In June, however, the engineering team had begun the actual ship conversion, removing Guerrière’s liquid-core fission reactor and primary thruster assembly and replacing it with a much more robust thruster unit shipped up from Earth. The positron weapon had been dismantled in August and lowered down the mountainside; by October, the positron weapon was working again, mounted now inside the sleek, black hull of the Guerrière rising above the Tsiolkovsky plain. A ball turret in Guerrière’s side channeled the positron stream through magnetic conduits and directed it at any radar-locked target within line of sight. It was that ball turret that was vulnerable to enemy counterbattery fire. And if they hit the turret while positrons were actually in the conduit, the result would be the same as an antimatter attack against the Guerrière.

As for the drive, however, the engineers still were having trouble finding a way to regulate the flow of antimatter from the generator. They were confident that they would have the problem under control soon…but how soon was unknown. Guerrière could fight, but she could not fly. It left Larouche’s forces at a terrible disadvantage.

They would have been better off, Larouche thought bitterly, if they’d simply used the alien machinery to produce positrons and store them for later use, as the Americans were. The thought of using equipment that no one really understood to power a spacecraft was, frankly, a bit frightening.

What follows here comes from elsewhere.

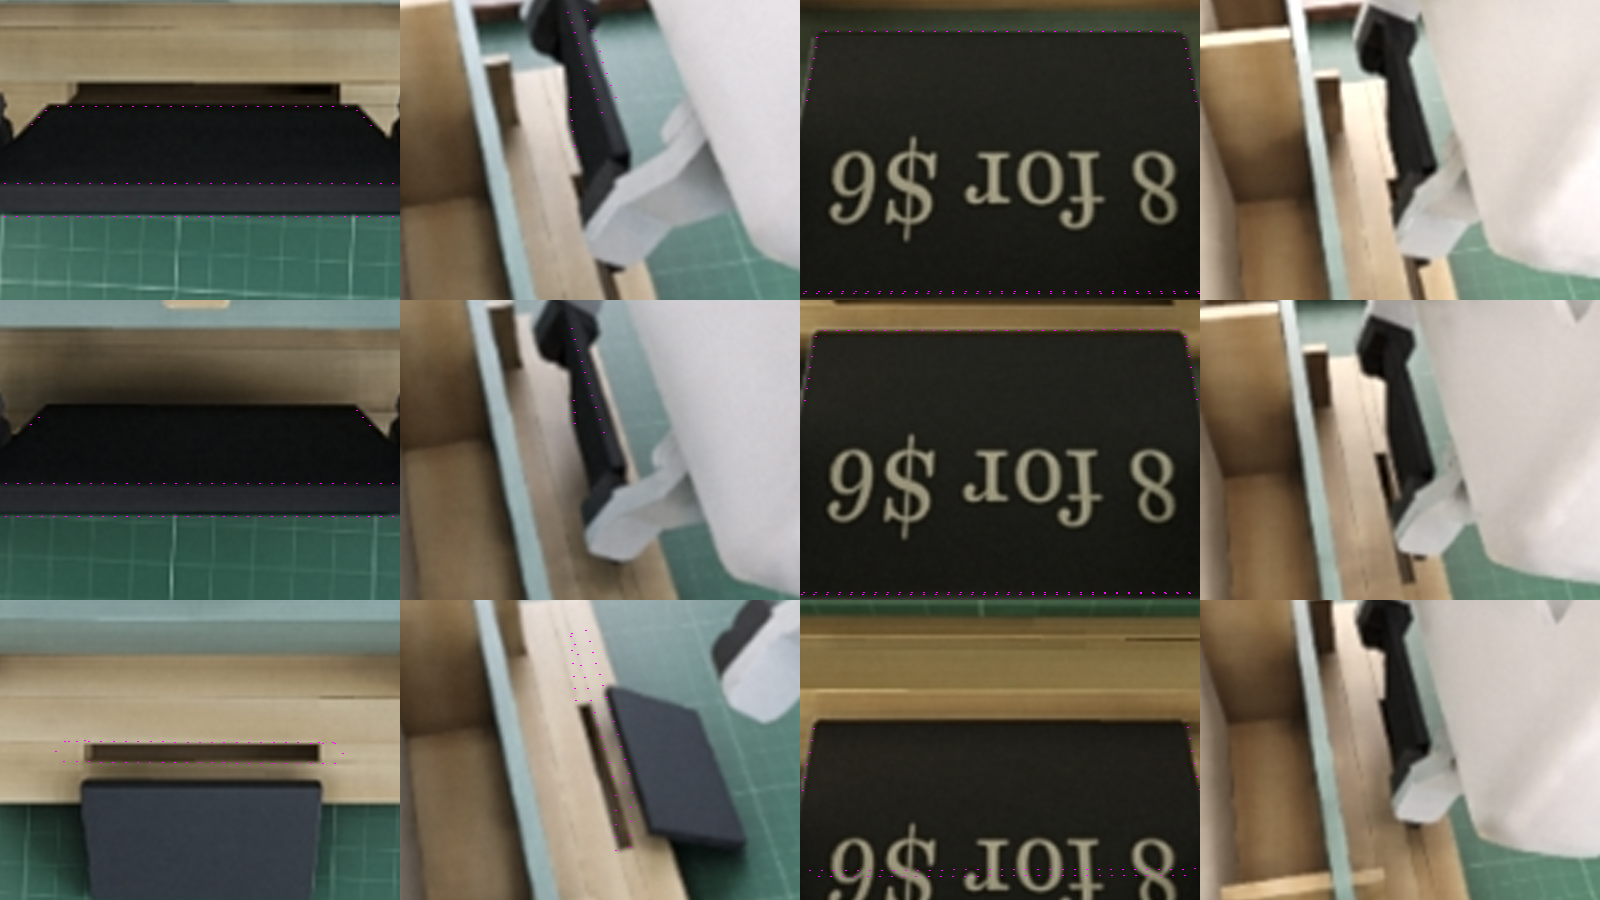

Worse was possessing such a terrible weapon, but finding oneself in the faintly ridiculous position of knowing that if he used it, he would lose it almost immediately. At the same time, if he didn’t use the primary weapon, the enemy might well take the ship.

An impossible dilemma.

“Colonel d’André?”

“Yes, General.”

“Have the special weapon crew stand by to engage with the primary weapon. We may not be able to fly, but by God we can give a good account of ourselves!”

“Yes, General.”

“Get the hopper fireteams aloft.”

“Yes, sir.”

“And place the computer safeguards on active,” he added after a moment’s consideration more.

It was a measure of last resort, but a vital one.

He might sympathize with the enemy cause, might hate the fact that his countrymen had attempted what amounted to genocide against the Americans, might have the gravest of doubts that the UN cause was right.

But there was also the matter of honor and duty, virtues instilled in him by his father long before their falling-out.

He would not be known as the man who’d lost the UN’s greatest weapon to the enemy.